François 12 ans
de Viviane Janouin-Benanti

Viviane Janouin-Benanti ouvre L’enfant assassin – François, 12 ans par l’image d’un petit garçon au bord de la rivière du Bono, en Bretagne, qui lance des pierres dans l’eau pour étouffer une rage qu’il ne comprend pas lui-même. Très vite, le lecteur sait qu’il a en face de lui un futur meurtrier, mais tout le roman va consister à répondre à une question vertigineuse : comment un enfant ordinaire peut-il devenir un assassin ? Inspiré d’un fait divers réel survenu près de Vannes à la fin du XIXᵉ siècle, le texte mêle reconstitution historique, enquête psychologique et chronique judiciaire.
Un résumé du roman : de l’enfance cabossée au crime
François Dicondale a douze ans. Petit, blond, joli visage harmonieux, il ressemble davantage à un héros de conte qu’à un criminel. Pourtant, sa vie est déjà marquée par l’abandon. À huit ans, faute de moyens, ses parents l’ont « placé » chez sa grand-mère, la veuve Prodic, qui tient une ferme à Plougoumelen. Là, il garde les vaches du matin au soir, sans jamais avoir mis les pieds à l’école. Il se sent aimé, mais peu câliné, et trouve surtout un grand frère en la personne de Joseph, le domestique plus âgé.
Lorsque le roman commence, une deuxième rupture se prépare. Ses parents, poussés par la misère, l’envoient comme valet chez un fermier de Cahire, Vincent Adilias. François vit cette décision comme un nouvel abandon – il se compare au Petit Poucet qu’on laisse au bord du chemin. Il pressent qu’on ne lui demande plus son avis sur sa propre vie : désormais, il devra « rapporter de l’argent ». Ce sentiment d’être traité comme une chose, ajouté à une fierté presque maladive, cristallise en lui une colère sourde.
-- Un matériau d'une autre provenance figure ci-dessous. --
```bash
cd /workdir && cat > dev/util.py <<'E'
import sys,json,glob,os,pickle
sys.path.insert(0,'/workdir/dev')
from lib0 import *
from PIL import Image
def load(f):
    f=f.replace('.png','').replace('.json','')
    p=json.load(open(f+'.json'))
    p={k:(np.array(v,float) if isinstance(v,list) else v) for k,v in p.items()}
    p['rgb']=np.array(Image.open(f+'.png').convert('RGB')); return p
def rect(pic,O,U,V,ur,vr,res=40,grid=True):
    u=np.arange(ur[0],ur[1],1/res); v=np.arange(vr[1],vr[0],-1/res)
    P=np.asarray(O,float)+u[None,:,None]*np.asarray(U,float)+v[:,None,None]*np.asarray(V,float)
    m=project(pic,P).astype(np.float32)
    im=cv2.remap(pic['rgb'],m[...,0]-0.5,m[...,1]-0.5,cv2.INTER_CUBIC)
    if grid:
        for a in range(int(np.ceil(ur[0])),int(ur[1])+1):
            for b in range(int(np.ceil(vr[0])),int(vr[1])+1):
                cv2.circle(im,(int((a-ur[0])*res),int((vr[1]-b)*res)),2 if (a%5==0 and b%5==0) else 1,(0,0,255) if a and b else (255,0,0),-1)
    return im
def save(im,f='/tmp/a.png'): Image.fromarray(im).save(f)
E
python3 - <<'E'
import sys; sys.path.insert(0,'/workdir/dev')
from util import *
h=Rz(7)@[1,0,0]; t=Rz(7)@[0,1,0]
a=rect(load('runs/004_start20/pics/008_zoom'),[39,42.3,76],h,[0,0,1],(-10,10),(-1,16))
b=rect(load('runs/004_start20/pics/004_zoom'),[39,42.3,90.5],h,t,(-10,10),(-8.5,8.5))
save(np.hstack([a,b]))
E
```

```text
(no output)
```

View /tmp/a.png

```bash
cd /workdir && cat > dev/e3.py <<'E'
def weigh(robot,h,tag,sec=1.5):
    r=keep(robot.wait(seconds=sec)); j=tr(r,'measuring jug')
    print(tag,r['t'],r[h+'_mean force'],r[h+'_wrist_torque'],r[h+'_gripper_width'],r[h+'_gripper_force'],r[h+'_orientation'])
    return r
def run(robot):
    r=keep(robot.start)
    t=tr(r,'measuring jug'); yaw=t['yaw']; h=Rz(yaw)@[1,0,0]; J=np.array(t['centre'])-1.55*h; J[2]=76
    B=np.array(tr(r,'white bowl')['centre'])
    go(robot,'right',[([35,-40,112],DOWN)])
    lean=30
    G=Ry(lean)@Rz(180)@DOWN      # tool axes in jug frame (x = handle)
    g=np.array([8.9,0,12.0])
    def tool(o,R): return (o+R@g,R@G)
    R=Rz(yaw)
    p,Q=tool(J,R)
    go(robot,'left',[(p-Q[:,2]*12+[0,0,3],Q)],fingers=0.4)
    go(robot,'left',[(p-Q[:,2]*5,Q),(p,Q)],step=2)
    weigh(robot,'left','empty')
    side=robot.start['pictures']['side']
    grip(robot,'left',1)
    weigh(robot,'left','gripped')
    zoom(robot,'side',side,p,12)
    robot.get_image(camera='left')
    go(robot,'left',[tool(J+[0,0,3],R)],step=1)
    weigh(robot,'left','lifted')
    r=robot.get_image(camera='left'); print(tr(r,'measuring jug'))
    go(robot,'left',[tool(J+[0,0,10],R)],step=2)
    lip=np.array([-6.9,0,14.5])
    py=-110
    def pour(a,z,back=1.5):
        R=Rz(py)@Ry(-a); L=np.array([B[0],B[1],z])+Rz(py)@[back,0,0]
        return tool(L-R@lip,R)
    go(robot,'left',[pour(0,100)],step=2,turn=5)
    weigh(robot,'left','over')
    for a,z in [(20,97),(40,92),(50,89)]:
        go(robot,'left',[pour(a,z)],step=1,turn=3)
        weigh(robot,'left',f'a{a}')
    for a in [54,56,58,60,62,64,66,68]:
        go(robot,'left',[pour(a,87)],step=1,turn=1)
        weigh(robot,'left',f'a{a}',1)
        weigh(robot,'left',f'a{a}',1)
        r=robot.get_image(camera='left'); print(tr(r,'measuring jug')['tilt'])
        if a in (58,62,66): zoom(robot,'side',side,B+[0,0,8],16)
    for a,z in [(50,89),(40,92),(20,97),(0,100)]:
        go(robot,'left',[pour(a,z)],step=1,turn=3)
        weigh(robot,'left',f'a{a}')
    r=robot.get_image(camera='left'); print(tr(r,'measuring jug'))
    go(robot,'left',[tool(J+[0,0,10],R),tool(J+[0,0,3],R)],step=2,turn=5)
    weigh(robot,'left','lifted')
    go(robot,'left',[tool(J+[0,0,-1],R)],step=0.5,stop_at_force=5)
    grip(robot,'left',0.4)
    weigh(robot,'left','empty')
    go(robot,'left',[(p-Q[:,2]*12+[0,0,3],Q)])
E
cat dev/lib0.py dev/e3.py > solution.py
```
Chez Adilias, le décor semble pourtant chaleureux : une ferme bien tenue, deux enfants – la douce Gaëlle et le petit Yvon, surnommé Vonvon –, et surtout Madeleine Berrigaud, jeune domestique de vingt ans, rousse, rieuse, qui s’occupe de la maison et des petits. François en tombe éperdument amoureux, d’un amour disproportionné pour son âge, que l’aliéniste décrira plus tard comme « une grande passion » d’adulte.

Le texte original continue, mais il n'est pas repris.